В ноябре в городе загрохотали бои, страшно было нос высунуть на улицу. Пушки били по Кремлю. Побоялись Анисья с Феклой возвращаться из магазина домой и всю ночь просидели в пассаже под своим прилавком. А когда на другой день к вечеру выбрались, голодные, перепуганные, на Неглинную и помчались в мастерскую, то там уже не было ни мадам Авроры, ни ее мамаши, ни кухарки. Кинулась Анисья в Маклаковский дом к месье Оливье, но всю его семью и его самого как ветром сдуло. Француз сбежал.

Подружки перетащили из его квартиры в свою все съестное, что там нашли, и одежду, что висела забытая в шкафах, иные вещи — перины, одеяла, и пока шла стрельба еще долгих три дня, они не выходили наружу, заперлись на все замки, приволокли к двери тяжеленный сундук и все посланное им богом имущество разделили честно между собой, не сомневаясь, что кухарка, удирая, тоже много чего прихватила.

Стрельба закончилась, власть взяли Советы. Над дворовой аркой развевался красный флаг. Украшенный флагами, проехал по бульвару трамвай, из него высовывались рабочие и солдаты с ружьями, в шапках с красными ленточками и орали во всю силу: «Революция победила!»

На площади у бульвара собрался народ на митинг. Горластый парень в кожаной тужурке стоял на ящиках и, размахивая резко рукой, кричал, что в феврале была не наша революция, а буржуйская, а вот теперь свершилась настоящая, рабоче-крестьянская, чтобы все пролетарии и вообще угнетенные люди получили свободу и имели право жить хорошо.
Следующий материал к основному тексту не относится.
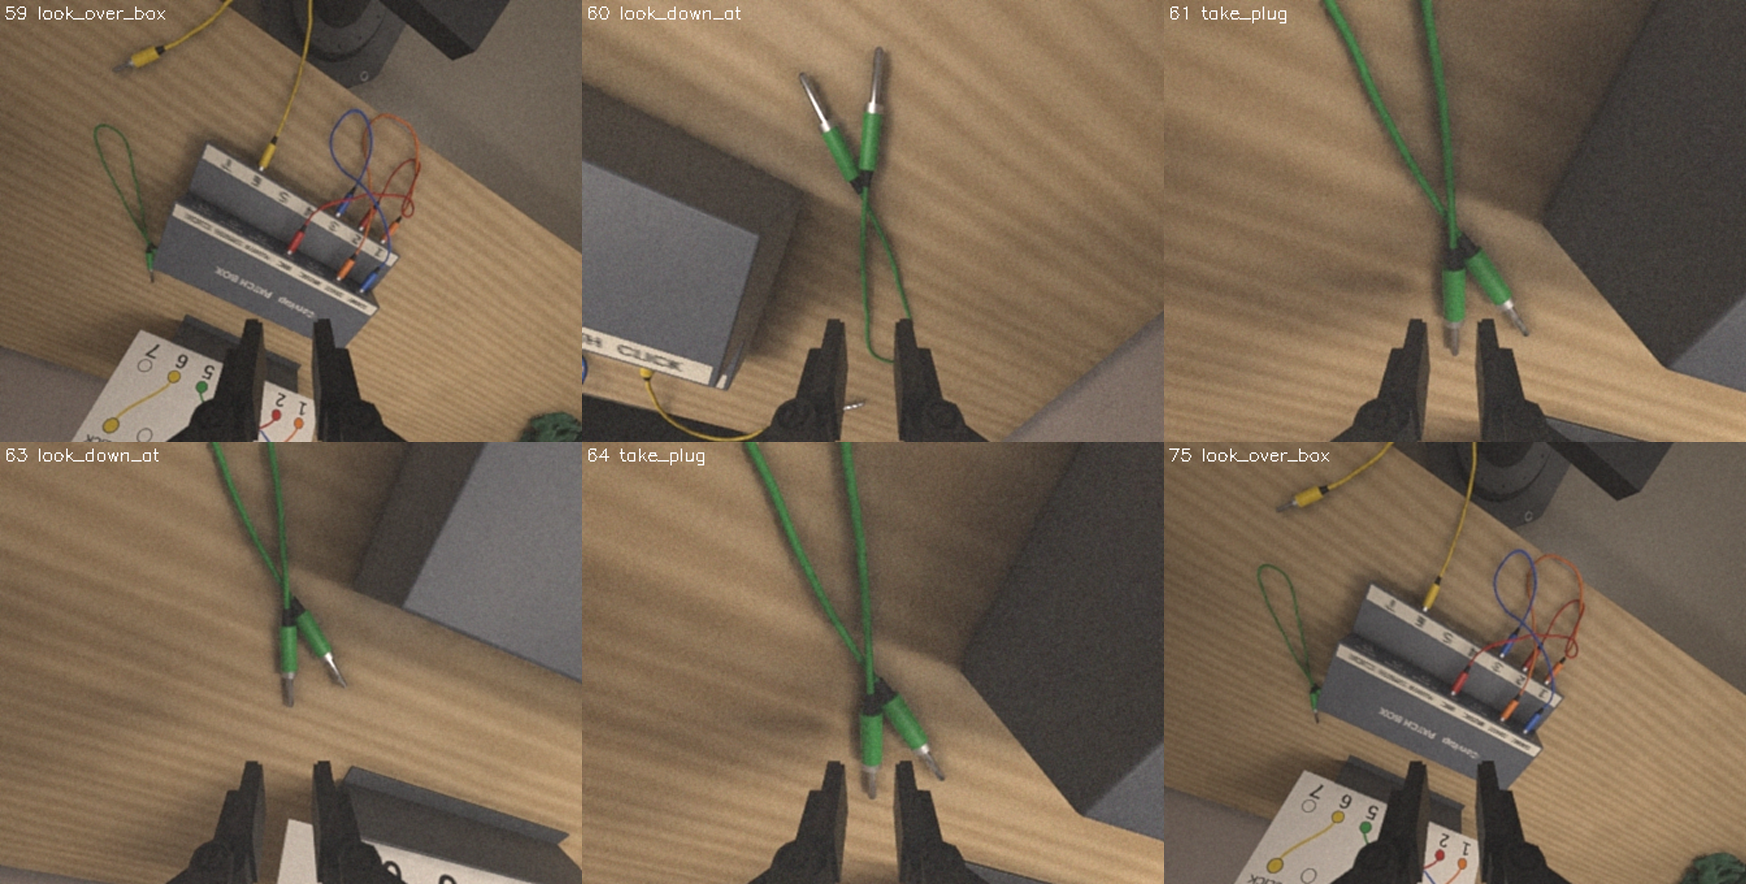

Представитель советской власти по Маклаковскому дому и всему двору, слесарь Кусков, привел в квартиру солдатскую вдову Голошубову с двумя маленькими ребятишками и указал на нее Анисье и Фекле:

— Вот вам новая соседка. Покажите ей, какую тут комнату свободную занять.

— Мы тоже заняли, — призналась Фекла, пугаясь, что суровый слесарь закричит: «Как вы посмели без позволения!»

А он добродушно согласился:

— Правильно. Надо же и вам где-то обитаться. — И, вынув из широкого кармана тужурки сложенную пополам тетрадку, приказал: — Называйте фамилии. Запишу жильцов, какие в вашей квартире есть на сей день. Чужих, кто самовольно полезет, не впускайте.